読書めも

読んだ本の感想をぼちぼち書いてます

「児童養護施設のことを知らない」という大学生におすすめする一冊の本《明日の子供たち 有川浩》

明日の子供たち

明日の子供たち

 

2011年7月、半袖が当たり前になってきたこの時期に、ぼくは立川にある児童養護施設を訪れていた。立川駅からバスで10分ほど離れた場所にあり、バス停を降りてしばらく道なりに進むと児童養護施設が見えてくる。今回こんなところに訪れたのは理由があった。それは施設にいる子どもたちに勉強を教えるためだ。

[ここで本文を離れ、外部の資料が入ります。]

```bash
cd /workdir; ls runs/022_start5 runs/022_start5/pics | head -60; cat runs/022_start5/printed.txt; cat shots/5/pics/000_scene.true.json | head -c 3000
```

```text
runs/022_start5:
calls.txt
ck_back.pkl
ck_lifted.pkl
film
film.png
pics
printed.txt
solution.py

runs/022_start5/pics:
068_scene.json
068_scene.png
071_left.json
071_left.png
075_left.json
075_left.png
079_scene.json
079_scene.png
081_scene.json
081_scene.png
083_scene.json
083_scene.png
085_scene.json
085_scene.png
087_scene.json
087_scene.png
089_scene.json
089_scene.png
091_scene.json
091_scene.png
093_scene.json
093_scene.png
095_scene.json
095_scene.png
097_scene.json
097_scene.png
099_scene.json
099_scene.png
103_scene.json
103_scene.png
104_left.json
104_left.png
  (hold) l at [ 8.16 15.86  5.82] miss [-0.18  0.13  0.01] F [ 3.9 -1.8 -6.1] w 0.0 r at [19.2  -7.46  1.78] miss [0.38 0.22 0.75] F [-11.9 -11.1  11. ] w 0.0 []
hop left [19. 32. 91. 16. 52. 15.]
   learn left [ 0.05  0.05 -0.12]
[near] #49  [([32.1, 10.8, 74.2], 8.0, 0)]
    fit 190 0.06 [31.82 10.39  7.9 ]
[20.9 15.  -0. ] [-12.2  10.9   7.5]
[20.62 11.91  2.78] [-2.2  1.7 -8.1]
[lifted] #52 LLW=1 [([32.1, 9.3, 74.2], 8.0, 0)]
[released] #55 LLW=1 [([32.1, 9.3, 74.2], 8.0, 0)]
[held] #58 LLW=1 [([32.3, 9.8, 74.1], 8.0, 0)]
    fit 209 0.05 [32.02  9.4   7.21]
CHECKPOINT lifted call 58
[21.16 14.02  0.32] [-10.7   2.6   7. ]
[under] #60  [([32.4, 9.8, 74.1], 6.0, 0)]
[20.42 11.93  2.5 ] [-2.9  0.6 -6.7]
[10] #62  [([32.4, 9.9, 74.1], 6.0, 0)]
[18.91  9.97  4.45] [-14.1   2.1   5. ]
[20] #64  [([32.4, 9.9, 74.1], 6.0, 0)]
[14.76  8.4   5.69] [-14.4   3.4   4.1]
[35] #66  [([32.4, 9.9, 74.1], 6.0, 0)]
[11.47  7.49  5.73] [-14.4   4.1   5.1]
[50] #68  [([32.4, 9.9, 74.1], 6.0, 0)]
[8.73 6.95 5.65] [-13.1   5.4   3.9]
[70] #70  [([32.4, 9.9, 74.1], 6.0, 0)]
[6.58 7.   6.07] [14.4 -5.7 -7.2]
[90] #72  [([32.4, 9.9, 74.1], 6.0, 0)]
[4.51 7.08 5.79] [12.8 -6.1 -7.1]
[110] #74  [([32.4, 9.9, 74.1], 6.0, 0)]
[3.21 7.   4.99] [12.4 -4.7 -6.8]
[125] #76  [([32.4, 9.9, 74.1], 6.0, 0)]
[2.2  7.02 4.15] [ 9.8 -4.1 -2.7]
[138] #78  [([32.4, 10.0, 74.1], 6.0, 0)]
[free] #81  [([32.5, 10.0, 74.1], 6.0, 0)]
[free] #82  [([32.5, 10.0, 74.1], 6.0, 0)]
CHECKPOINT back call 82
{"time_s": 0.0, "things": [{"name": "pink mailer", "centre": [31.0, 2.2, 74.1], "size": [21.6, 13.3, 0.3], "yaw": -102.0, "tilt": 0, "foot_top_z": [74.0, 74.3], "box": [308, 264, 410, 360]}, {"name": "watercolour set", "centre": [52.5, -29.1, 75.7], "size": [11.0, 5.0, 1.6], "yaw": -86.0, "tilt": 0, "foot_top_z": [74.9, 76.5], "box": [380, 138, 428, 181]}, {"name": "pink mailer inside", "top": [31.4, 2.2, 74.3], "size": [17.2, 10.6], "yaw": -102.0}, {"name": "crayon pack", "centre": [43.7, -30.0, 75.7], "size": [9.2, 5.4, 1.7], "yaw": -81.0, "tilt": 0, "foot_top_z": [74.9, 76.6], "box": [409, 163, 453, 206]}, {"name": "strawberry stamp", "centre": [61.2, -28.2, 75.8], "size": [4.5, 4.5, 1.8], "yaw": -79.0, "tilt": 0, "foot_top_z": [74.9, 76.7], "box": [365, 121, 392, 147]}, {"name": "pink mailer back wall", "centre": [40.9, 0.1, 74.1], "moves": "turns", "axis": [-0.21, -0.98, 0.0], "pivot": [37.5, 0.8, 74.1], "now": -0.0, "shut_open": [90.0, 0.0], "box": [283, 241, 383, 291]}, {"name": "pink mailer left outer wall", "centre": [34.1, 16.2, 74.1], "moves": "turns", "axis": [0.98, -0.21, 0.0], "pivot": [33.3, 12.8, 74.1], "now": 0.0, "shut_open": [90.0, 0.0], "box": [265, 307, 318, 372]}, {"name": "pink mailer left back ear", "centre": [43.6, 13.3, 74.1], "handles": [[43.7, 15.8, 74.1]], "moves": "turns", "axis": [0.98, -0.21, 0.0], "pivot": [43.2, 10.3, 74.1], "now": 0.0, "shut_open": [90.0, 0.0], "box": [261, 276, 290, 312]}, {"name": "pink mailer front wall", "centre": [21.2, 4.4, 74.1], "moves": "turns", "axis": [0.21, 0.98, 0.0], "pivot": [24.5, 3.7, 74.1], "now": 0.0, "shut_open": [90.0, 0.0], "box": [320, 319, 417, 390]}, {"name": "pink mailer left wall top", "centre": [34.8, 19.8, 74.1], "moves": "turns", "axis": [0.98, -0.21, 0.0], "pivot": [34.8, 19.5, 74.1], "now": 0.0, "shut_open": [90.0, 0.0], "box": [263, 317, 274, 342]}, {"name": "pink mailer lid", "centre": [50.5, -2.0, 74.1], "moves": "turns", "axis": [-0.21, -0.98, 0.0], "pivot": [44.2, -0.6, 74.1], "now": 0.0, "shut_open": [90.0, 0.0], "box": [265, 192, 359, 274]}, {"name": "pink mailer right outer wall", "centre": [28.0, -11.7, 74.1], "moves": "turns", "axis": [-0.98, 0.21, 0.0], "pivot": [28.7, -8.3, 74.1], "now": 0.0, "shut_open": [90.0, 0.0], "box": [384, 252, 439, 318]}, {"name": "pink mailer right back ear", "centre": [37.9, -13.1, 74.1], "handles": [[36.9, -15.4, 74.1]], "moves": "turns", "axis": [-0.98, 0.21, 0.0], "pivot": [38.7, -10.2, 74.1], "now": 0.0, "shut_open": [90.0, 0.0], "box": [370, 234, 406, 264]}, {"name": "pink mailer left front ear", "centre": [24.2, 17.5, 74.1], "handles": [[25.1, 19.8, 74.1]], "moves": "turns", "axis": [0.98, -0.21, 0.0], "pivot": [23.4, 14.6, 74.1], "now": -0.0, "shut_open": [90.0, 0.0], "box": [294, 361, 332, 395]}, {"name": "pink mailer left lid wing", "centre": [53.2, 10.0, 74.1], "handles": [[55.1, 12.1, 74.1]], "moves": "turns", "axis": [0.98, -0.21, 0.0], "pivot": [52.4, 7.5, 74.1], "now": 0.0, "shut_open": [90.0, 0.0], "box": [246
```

投資銀行ゴールドマンサックスが主催するゴールドマン・サックス・ギブズ・コミュニティ支援プログラムというものがある。これはざっくりいうと貧困問題をNPOと共に解決するものだ。

つまり、ゴールドマンサックスがお金を出して、NPOが取り組む社会問題を解決するのを支援するというプログラム。ゴールドマンサックスが支援しているNPOのひとつに、NPO法人Kidsdoorの名前があった。

Kidsdoorは子どもの貧困問題を解決しようと活動している法人で、もともと関わりがあったこともあり、児童養護施設の支援を手伝うことになった。支援の具体的な内容は、施設にいる中学生に週に1回大学生が勉強を教えるというもの。

支援する施設は全部で4〜6施設ほどあった。それぞれの施設に責任者となる社会人ボランティアの人がいて、その社会人ボランティアを束ねるリーダーみたいな人もいた。生徒の人数は20人弱ほどで、さらに5人の職員がいた記憶がある。

そんな記憶が頭のなかにわーっとよみがえった。もしあのときこの本が発売されていて、もし読んでいたらぼくの行動や考えは変わっていただろうか。

 

有川浩さんが書いた『明日の子供たち』を読んだ。有川さんの本は二冊目。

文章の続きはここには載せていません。